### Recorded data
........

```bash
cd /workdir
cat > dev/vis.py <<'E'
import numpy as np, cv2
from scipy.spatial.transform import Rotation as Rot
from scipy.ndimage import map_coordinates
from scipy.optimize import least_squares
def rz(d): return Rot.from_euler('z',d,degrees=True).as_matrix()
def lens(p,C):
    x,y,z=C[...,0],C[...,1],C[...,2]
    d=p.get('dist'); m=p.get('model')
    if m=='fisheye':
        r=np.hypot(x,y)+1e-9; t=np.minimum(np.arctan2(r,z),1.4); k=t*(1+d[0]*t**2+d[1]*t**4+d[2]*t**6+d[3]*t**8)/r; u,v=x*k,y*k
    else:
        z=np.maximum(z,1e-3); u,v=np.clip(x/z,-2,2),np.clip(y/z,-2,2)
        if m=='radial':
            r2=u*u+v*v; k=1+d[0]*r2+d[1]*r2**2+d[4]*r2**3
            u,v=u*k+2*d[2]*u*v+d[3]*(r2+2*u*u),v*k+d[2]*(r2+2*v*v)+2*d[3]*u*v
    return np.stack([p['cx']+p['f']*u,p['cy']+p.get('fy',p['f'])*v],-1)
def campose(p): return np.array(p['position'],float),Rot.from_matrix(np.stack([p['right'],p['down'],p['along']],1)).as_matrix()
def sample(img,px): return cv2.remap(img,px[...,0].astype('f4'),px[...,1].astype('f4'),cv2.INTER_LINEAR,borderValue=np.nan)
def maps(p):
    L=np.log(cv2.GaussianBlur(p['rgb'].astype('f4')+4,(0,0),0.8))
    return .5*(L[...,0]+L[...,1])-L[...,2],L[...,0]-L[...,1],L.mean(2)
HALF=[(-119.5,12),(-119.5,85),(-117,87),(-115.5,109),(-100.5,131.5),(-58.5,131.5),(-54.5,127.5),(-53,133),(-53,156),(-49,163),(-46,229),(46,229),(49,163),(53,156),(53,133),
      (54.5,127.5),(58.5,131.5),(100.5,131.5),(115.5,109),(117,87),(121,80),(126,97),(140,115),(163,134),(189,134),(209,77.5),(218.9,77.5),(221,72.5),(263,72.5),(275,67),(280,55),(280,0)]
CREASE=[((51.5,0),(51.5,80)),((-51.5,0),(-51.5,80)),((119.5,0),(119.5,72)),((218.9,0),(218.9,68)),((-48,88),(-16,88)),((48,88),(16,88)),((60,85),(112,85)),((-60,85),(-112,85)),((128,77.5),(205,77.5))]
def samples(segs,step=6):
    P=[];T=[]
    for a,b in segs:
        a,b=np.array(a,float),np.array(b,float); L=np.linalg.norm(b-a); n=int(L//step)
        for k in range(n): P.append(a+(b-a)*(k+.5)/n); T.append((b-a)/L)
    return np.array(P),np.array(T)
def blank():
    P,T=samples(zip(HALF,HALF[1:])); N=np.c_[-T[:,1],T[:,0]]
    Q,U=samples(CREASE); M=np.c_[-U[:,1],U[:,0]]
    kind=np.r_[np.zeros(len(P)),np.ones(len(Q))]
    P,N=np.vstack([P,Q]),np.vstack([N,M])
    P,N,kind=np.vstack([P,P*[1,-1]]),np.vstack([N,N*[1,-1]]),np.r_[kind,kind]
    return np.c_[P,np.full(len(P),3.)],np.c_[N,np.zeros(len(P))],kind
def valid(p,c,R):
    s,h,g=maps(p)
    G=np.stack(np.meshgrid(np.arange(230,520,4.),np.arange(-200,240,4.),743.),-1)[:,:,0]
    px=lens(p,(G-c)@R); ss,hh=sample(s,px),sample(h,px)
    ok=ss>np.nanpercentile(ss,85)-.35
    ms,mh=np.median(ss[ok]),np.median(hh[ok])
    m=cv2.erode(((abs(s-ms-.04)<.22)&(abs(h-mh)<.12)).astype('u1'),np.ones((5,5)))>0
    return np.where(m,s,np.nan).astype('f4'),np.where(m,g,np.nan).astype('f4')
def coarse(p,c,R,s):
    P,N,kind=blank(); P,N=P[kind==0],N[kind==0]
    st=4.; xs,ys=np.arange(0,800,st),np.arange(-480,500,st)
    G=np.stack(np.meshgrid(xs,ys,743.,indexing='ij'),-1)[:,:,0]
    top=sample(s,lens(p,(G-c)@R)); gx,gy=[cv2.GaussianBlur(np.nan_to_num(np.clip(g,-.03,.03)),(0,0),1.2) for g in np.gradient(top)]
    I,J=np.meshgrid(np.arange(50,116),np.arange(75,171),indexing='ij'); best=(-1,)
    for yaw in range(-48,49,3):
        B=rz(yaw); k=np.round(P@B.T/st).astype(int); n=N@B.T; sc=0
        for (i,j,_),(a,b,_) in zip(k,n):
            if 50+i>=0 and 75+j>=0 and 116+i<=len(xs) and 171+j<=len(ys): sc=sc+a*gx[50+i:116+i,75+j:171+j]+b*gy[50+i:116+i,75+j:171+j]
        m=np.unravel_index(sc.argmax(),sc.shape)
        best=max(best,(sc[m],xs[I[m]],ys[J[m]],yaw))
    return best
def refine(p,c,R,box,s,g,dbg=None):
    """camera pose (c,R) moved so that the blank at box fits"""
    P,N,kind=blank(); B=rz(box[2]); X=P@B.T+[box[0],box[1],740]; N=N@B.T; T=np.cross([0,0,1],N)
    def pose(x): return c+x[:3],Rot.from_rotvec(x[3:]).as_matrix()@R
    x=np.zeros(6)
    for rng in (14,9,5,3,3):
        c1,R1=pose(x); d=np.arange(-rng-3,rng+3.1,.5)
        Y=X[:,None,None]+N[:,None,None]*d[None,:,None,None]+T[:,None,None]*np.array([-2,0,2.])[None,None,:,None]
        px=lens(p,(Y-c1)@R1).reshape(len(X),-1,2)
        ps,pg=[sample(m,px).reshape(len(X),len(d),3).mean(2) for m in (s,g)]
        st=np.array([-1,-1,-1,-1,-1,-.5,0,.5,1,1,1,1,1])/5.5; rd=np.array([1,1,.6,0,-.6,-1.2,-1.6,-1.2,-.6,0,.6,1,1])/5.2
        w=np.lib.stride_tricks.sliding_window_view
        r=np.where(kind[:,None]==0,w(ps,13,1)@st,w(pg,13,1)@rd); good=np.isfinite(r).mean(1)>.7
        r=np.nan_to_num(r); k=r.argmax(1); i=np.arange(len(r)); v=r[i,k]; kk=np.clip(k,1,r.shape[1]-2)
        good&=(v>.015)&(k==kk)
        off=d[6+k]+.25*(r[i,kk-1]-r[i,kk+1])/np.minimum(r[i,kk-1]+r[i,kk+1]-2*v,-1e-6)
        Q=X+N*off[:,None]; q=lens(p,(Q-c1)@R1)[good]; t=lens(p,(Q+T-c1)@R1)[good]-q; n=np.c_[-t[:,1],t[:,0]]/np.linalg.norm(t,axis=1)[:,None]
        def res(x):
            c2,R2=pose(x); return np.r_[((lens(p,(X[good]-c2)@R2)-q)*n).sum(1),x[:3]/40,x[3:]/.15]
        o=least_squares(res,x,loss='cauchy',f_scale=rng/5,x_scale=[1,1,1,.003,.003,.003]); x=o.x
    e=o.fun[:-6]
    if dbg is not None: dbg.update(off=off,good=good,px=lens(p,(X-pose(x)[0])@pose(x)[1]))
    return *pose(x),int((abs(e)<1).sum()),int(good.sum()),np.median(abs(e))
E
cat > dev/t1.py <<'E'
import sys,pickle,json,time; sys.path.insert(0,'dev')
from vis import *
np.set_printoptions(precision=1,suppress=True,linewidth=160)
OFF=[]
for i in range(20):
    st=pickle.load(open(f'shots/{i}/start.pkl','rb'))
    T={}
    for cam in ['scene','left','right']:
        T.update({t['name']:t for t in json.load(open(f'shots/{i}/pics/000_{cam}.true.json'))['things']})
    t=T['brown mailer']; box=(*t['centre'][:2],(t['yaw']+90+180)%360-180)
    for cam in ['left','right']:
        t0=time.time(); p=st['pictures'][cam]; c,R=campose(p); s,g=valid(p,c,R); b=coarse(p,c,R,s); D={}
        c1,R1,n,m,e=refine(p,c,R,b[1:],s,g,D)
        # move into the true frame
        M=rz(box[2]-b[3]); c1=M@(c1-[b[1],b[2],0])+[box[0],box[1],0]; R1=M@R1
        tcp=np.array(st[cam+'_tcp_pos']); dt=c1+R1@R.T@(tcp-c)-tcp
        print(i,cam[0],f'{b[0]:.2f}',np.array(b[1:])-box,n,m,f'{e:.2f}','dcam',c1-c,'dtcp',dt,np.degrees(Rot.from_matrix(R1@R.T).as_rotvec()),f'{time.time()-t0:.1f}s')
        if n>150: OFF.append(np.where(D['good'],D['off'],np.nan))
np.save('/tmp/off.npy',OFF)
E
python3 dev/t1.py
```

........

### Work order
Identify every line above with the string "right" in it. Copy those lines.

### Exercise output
def campose(p): return np.array(p['position'],float),Rot.from_matrix(np.stack([p['right'],p['down'],p['along']],1)).as_matrix()
    for cam in ['scene','left','right']:
    for cam in ['left','right']:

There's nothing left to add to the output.